A forma de relevo predominante na África é o planalto, que cobre grandes extensões do continente e molda a geografia física e humana de inúmeros países.

Planalto: A característica relevística principal

O planalto é uma das formas de relevo mais expressivas de África, constituindo uma superfície plana ou pouco ondulada situada a uma altitude relativamente elevada em relação às áreas circundantes. Na prática, trata-se de uma vasta plataforma que pode variar entre 500 metros e vários quilômetros acima do nível do mar, dependendo da região específica. Esta unidade geomorfológica não é uniforme, pois abrange desde planaltos aridizados a zonas verdes mais férteis, refletindo a complexidade geológica do continente.

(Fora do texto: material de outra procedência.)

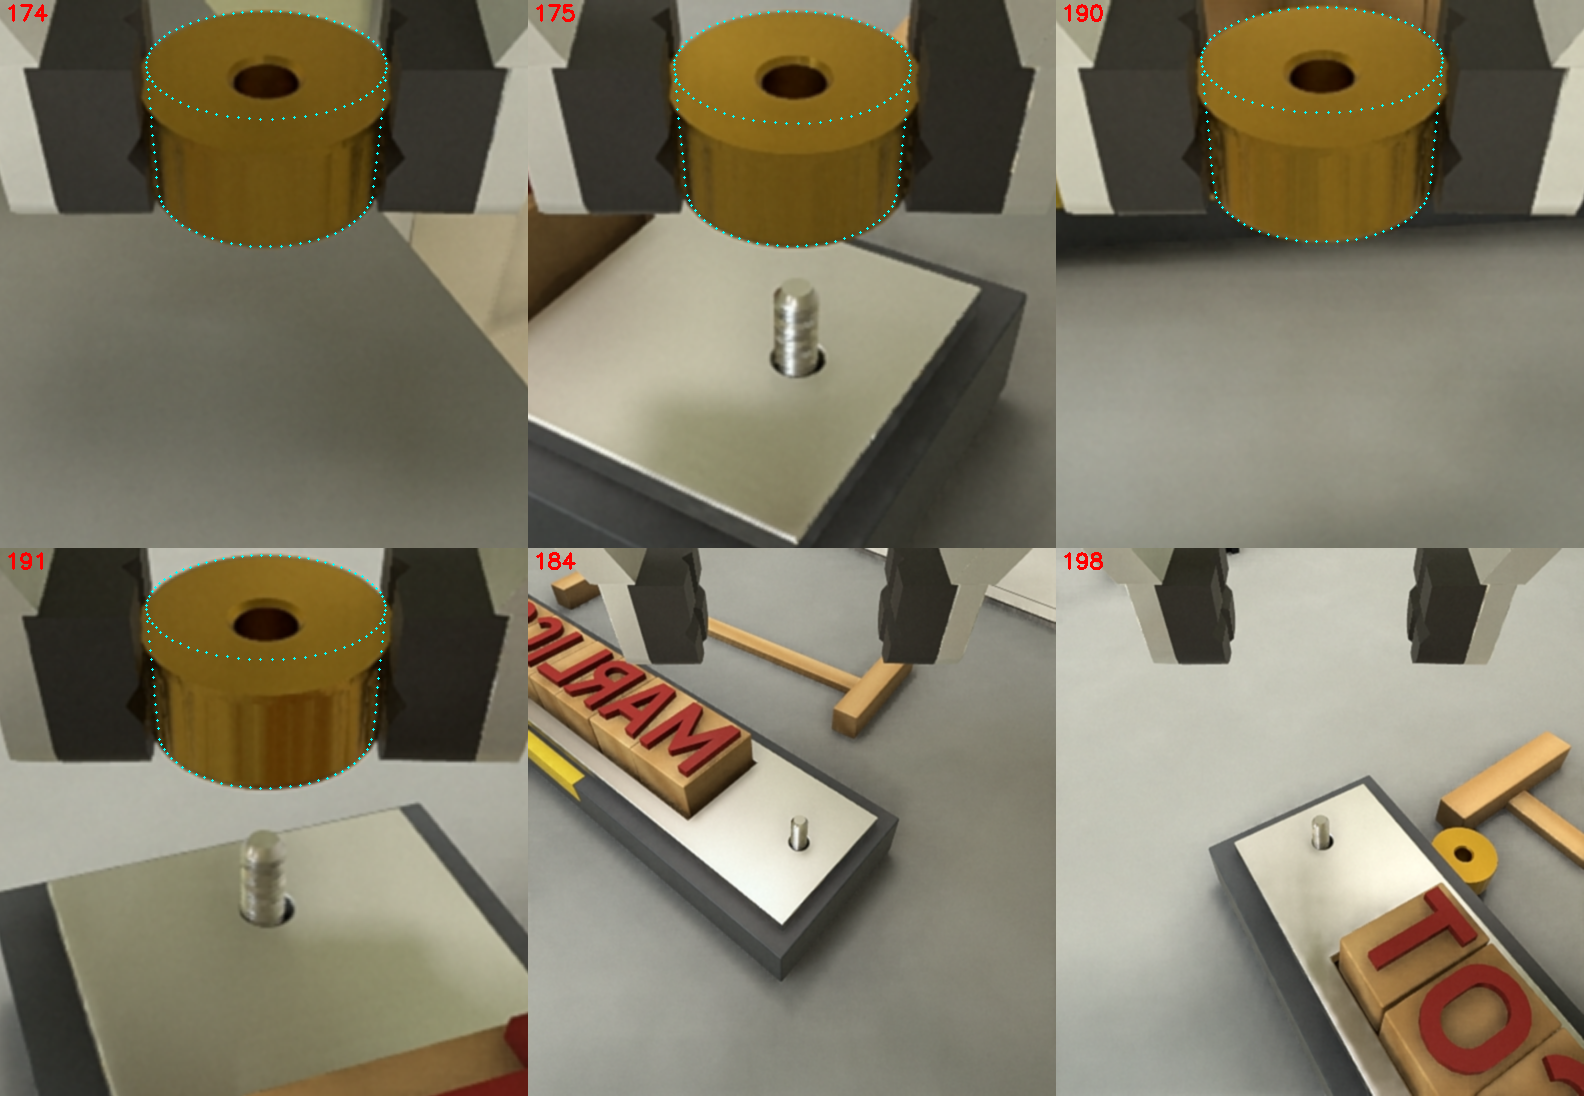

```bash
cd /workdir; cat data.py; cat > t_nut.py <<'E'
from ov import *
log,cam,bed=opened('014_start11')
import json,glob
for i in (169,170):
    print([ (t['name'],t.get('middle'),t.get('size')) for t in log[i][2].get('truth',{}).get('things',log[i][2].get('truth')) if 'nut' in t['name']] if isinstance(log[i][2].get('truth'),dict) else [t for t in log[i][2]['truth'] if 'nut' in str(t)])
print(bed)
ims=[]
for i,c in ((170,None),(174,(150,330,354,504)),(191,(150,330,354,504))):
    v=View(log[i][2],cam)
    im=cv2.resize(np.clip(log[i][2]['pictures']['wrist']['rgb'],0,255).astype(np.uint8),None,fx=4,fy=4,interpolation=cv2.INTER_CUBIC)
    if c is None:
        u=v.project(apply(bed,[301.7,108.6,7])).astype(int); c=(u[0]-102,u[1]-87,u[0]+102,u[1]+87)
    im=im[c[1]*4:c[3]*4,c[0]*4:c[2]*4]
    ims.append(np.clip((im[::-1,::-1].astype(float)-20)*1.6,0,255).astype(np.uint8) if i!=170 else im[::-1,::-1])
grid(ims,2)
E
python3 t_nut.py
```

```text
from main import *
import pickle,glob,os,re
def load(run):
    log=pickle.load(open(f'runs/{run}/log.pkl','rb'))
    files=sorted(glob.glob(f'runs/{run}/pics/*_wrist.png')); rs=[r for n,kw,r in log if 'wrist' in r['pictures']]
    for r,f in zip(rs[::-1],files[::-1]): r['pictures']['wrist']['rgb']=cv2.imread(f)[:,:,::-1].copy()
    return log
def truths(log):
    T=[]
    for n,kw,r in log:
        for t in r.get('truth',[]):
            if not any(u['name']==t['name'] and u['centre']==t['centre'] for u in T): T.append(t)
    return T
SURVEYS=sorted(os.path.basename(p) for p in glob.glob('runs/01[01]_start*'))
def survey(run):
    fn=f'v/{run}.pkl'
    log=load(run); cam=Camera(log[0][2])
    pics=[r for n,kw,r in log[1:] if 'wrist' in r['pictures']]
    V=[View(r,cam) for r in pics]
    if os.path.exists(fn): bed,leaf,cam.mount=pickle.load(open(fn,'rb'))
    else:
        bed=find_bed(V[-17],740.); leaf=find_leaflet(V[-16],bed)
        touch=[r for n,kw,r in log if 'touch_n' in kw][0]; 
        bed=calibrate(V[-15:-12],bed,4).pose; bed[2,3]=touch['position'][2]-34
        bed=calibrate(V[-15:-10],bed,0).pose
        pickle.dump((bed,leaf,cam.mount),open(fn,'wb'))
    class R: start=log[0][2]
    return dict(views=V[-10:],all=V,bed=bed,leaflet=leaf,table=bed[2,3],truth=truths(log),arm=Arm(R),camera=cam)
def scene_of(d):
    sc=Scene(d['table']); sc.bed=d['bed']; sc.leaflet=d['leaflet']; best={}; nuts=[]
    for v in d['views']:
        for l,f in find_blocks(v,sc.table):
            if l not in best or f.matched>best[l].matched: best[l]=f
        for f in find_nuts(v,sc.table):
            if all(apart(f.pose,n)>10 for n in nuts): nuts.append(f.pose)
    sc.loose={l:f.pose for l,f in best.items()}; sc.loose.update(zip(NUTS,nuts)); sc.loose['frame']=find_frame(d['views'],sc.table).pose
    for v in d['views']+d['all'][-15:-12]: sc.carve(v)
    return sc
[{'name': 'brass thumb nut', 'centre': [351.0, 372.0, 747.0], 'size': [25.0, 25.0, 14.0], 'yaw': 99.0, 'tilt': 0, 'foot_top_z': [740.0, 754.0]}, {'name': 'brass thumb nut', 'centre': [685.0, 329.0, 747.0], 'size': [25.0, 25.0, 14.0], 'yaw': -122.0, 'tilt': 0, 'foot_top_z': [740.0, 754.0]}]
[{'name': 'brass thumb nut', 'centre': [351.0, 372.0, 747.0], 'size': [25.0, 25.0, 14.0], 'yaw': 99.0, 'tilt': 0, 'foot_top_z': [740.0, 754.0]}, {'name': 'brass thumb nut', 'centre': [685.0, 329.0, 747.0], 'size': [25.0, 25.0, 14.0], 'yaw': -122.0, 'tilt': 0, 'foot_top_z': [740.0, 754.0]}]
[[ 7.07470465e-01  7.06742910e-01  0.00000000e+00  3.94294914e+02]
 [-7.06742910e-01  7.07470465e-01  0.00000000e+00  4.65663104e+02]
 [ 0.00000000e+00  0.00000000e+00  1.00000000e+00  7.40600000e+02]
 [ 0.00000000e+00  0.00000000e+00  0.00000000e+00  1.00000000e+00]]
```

Na maioria dos casos, os planaltos africanos são delimitados por escarpas abruptas que surgem como resposta a movimentos tectônicos e processos de erosão ao longo de milhões de anos. Essas características definem paisagens dramáticas, como as formações que observamos no Planalto da Etiópia e na Região dos Grandes Lagos. A presença generalizada dessa forma de relevo na África contribui para a diversidade de climas, desde os semiáridos até os tropicalmente úmidos, influenciando diretamente a agricultura, a ocupação do solo e os padrões de assentamento.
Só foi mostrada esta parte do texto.